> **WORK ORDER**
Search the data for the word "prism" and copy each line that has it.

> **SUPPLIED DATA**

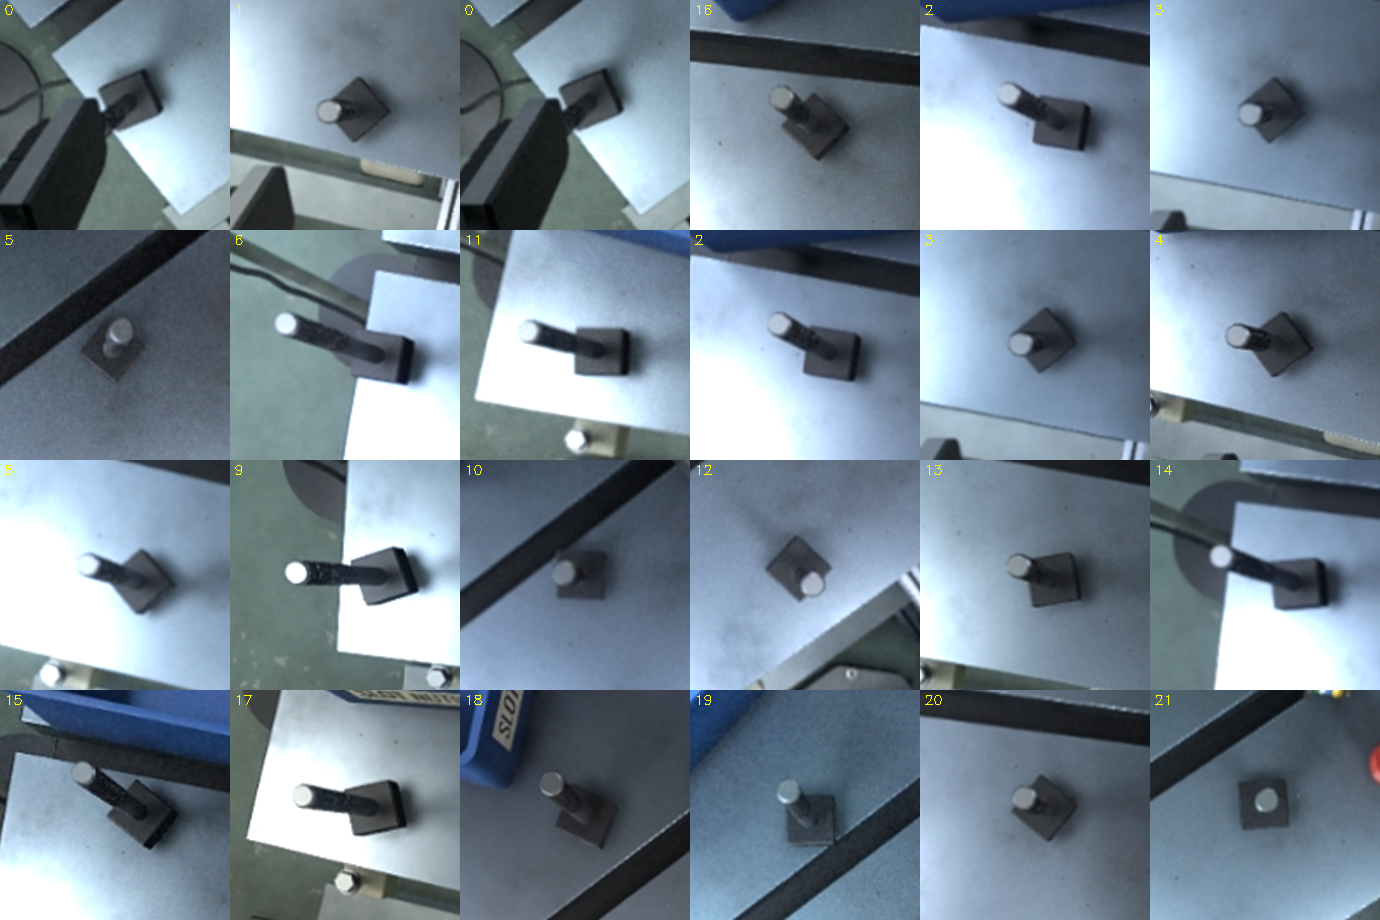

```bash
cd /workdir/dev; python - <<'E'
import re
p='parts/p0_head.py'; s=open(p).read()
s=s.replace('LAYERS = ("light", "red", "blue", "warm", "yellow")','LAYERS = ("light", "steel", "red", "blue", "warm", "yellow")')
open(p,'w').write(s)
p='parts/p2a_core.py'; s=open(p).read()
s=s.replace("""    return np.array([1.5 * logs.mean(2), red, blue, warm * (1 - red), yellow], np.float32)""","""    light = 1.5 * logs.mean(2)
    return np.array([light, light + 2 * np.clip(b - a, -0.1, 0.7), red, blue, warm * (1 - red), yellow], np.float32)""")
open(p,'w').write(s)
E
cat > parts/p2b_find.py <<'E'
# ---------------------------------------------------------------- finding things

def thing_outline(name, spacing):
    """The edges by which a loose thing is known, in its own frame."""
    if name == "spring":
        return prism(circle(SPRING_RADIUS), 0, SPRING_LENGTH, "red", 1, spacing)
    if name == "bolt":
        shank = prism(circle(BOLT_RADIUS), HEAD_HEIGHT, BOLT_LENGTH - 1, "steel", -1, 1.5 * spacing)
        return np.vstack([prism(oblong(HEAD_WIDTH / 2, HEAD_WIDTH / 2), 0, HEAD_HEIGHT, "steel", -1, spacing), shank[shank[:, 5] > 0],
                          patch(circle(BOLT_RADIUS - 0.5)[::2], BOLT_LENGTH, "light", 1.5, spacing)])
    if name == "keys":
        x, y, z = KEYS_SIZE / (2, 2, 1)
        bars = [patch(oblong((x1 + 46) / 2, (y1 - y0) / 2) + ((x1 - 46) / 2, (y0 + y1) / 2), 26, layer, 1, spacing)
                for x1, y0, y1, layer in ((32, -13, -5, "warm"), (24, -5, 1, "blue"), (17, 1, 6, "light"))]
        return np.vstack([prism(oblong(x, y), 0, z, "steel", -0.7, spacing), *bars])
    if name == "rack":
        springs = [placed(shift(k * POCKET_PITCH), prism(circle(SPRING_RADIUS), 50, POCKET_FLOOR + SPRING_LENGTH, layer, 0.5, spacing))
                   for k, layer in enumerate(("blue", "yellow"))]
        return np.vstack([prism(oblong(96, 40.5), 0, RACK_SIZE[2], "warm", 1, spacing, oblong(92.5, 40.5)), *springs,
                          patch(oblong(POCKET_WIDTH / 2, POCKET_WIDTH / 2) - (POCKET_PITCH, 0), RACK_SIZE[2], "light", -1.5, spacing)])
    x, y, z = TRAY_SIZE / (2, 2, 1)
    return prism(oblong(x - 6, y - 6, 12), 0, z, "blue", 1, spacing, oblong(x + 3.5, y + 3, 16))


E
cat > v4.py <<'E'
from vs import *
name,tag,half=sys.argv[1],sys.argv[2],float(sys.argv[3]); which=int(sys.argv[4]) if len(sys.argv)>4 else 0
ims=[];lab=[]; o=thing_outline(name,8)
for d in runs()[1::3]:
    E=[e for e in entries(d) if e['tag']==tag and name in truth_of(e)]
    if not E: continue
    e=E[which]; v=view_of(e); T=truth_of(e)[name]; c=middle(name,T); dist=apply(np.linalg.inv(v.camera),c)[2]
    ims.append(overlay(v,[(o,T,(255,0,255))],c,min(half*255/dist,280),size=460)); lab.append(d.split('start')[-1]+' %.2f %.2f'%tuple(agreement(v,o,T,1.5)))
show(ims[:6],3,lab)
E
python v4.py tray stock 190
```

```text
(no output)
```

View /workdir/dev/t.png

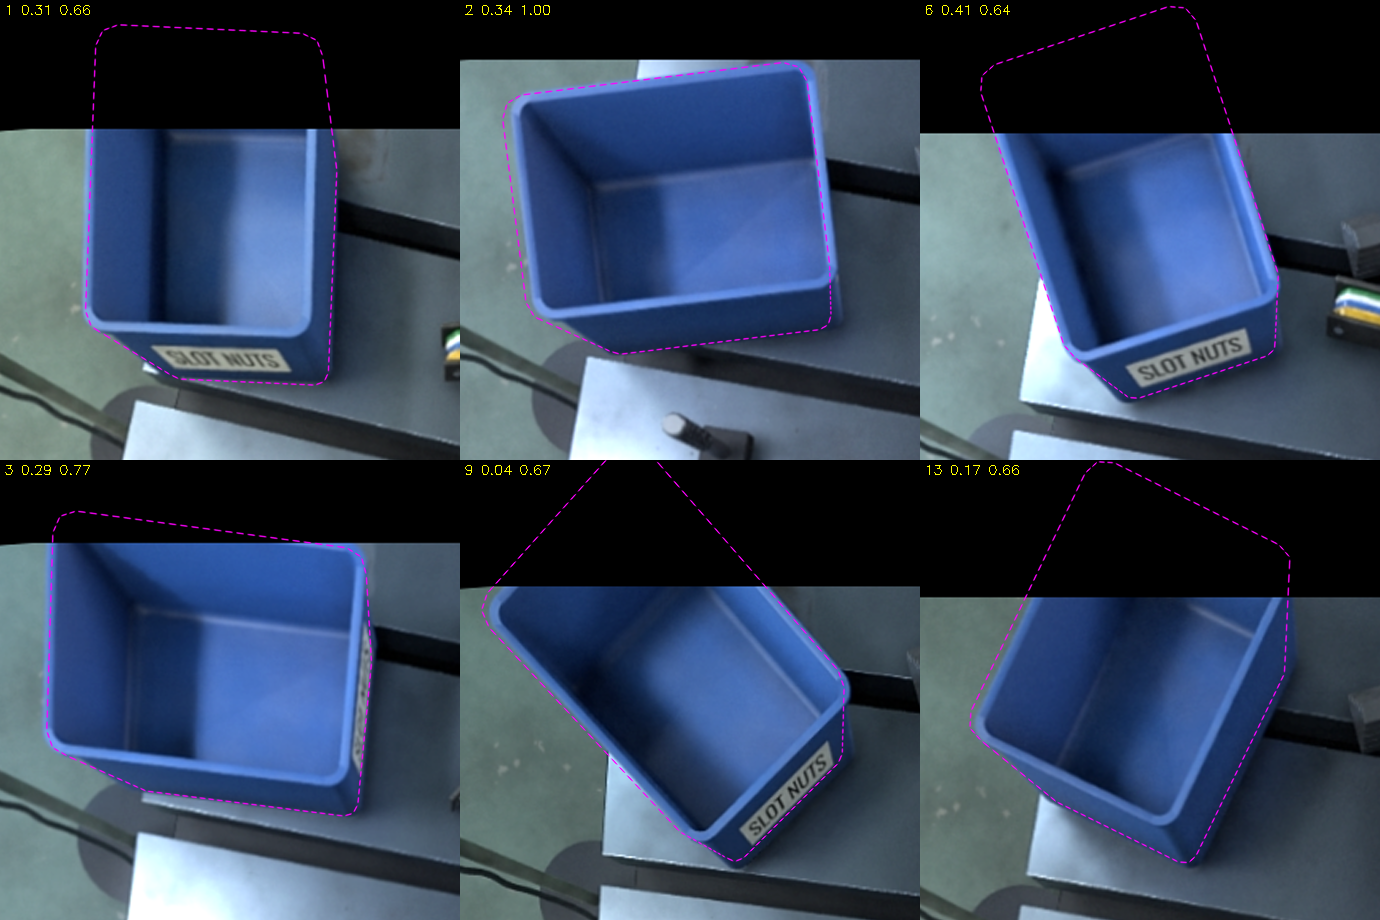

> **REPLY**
        return prism(circle(SPRING_RADIUS), 0, SPRING_LENGTH, "red", 1, spacing)
        shank = prism(circle(BOLT_RADIUS), HEAD_HEIGHT, BOLT_LENGTH - 1, "steel", -1, 1.5 * spacing)
        return np.vstack([prism(oblong(HEAD_WIDTH / 2, HEAD_WIDTH / 2), 0, HEAD_HEIGHT, "steel", -1, spacing), shank[shank[:, 5] > 0],
        return np.vstack([prism(oblong(x, y), 0, z, "steel", -0.7, spacing), *bars])
        springs = [placed(shift(k * POCKET_PITCH), prism(circle(SPRING_RADIUS), 50, POCKET_FLOOR + SPRING_LENGTH, layer, 0.5, spacing))
        return np.vstack([prism(oblong(96, 40.5), 0, RACK_SIZE[2], "warm", 1, spacing, oblong(92.5, 40.5)), *springs,
    return prism(oblong(x - 6, y - 6, 12), 0, z, "blue", 1, spacing, oblong(x + 3.5, y + 3, 16))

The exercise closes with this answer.